Existem homens que passam por este mundo e só constroem muros, enquanto outros se dedicam à construção de pontes.
Os que levam o tempo a levantar muros, sejam de pedra e cal, ou mesmo, os denominados invisíveis, na verdade constituem seres inseguros, que carregam o medo no seu existir.
Erguem muros com o pensamento de defesa e proteção, porém, a história tem demonstrado que eles cada vez mais estão se tornando mais altos e longos, verdadeiras muralhas.
Aliás, quantas muralhas o homem já ergueu?
A grande muralha, considerada “o cristal de inteligência e de saber do povo da China antiga”, estende-se por cinco mil quilômetros de leste a oeste no norte da China, atravessando desertos e montanhas. Na era moderna, o muro de Berlim dividiu os alemães. Separou a cidade em duas. Para muitos, uma verdadeira esquizofrenia geopolítica. Após envergonhar o mundo, terminou por vir ao chão.
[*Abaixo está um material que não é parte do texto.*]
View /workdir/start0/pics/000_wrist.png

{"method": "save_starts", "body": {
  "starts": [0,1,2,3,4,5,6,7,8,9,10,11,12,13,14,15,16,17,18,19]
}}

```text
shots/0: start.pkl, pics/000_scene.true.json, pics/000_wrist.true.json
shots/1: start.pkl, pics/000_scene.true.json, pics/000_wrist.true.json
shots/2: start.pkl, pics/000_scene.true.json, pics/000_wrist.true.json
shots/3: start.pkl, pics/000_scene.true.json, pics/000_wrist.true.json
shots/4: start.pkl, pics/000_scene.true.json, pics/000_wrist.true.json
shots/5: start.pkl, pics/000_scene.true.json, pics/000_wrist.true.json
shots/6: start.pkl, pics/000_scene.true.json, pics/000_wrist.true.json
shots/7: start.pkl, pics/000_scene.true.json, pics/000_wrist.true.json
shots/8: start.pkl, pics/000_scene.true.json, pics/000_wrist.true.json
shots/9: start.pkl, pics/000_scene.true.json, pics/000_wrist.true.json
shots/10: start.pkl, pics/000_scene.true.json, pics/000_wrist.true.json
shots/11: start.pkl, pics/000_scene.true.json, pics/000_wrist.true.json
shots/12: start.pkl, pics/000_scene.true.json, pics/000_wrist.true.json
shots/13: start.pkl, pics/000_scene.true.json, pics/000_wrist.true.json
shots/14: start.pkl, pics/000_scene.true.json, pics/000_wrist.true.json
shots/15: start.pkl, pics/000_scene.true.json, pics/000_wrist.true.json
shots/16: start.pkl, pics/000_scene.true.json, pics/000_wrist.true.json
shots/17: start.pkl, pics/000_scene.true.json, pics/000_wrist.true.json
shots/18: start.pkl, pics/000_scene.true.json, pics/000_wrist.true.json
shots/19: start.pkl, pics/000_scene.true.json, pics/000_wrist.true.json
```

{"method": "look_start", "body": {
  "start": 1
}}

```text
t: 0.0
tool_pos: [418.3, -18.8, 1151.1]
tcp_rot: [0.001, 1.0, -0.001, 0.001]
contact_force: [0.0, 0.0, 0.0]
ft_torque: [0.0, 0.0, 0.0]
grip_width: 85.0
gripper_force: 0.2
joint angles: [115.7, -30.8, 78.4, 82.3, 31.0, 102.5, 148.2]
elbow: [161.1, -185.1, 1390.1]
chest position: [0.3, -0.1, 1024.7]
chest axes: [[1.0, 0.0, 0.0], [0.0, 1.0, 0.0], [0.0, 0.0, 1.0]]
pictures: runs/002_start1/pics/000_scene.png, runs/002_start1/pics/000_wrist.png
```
Temos, ainda, o muro invisível. Construído psiquicamente, torna-se difícil de ser levado ao chão. Imperceptível, é fruto do medo e da desconfiança que, hoje, circundam a humanidade
Os muros afastam. As pontes aproximam.
De um palestrante motivador ouvi ensinamentos sobre a importância das pontes. Dizia ele que dois amigos, Pedro e Paulo, residiam numa pequena fazenda, suas casas eram separadas por um rio. Certo dia, a inveja de um terceiro causou discórdia. Então, um deles, Pedro, chamou um mestre de obras e disse: – “Vou viajar. Passarei noventa dias fora. Quando voltar quero ver levantado um muro próximo as margens do rio, pois não desejo mais sequer olhar para aquele que reside do outro lado do rio”.
Noventa dias depois ele retorna. Para seu espanto ao invés do muro havia sido erguida uma ponte ligando uma margem a outra.
Revoltado, Pedro chamou o mestre de obra e questionou: – “Mandei levantar um muro e não uma ponte”.
O mestre, com tranquilidade disse-lhe: – “Não edifico muros, só pontes. Venha comigo até a ponte”.
Demorou um pouco, mas terminou o mestre convencendo-o.
Começaram a atravessá-la, quando chegaram do outro lado encontraram Paulo, que acenou e veio em direção ao mestre a Pedro. O mestre pediu que Pedro nada falasse. Paulo se aproximou, pediu-lhe desculpas e abraçou o velho amigo.
O homem deve afastar-se dos muros. Edificar pontes. Por elas caminhar pelos jardins da paz, abraçar a fraternidade e repousar o espírito nas plumas do amor. Que Deus esteja conosco.